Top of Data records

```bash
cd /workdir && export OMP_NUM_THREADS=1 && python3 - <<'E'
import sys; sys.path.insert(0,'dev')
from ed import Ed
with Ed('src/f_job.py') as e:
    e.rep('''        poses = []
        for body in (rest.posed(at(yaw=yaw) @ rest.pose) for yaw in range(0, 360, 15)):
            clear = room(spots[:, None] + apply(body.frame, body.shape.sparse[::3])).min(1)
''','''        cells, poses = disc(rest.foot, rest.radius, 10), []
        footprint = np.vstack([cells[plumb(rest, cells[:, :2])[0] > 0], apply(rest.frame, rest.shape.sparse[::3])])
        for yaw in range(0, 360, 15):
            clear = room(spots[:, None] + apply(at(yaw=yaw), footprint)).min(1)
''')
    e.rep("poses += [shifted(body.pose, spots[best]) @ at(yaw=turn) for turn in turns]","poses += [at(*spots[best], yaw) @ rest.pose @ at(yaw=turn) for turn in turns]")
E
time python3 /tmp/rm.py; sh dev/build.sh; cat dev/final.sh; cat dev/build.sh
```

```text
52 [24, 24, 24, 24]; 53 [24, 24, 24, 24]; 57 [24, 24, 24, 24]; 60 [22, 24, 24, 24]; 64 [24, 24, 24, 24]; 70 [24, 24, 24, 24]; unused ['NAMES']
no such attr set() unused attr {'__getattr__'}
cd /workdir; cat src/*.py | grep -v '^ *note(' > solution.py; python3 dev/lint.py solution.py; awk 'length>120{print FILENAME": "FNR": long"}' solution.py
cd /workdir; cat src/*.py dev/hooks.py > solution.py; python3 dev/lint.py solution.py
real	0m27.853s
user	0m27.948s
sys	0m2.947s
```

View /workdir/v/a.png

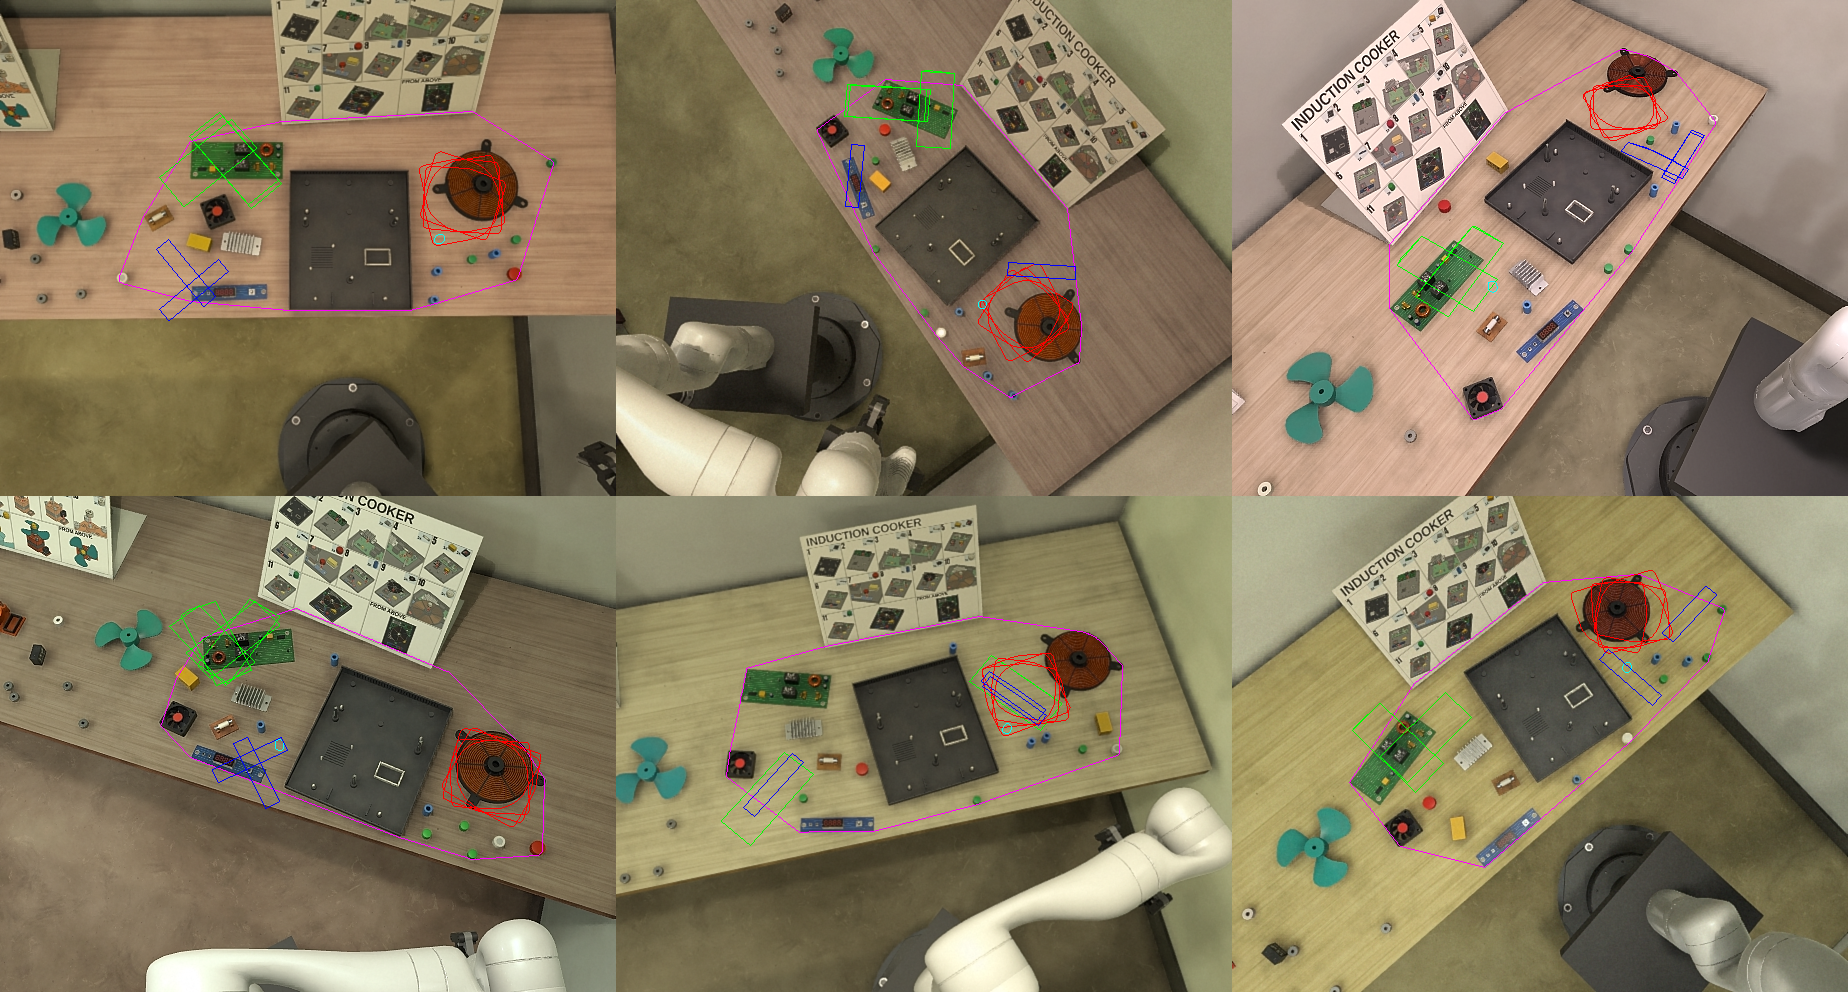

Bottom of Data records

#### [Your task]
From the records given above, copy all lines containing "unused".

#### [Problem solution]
52 [24, 24, 24, 24]; 53 [24, 24, 24, 24]; 57 [24, 24, 24, 24]; 60 [22, 24, 24, 24]; 64 [24, 24, 24, 24]; 70 [24, 24, 24, 24]; unused ['NAMES']
no such attr set() unused attr {'__getattr__'}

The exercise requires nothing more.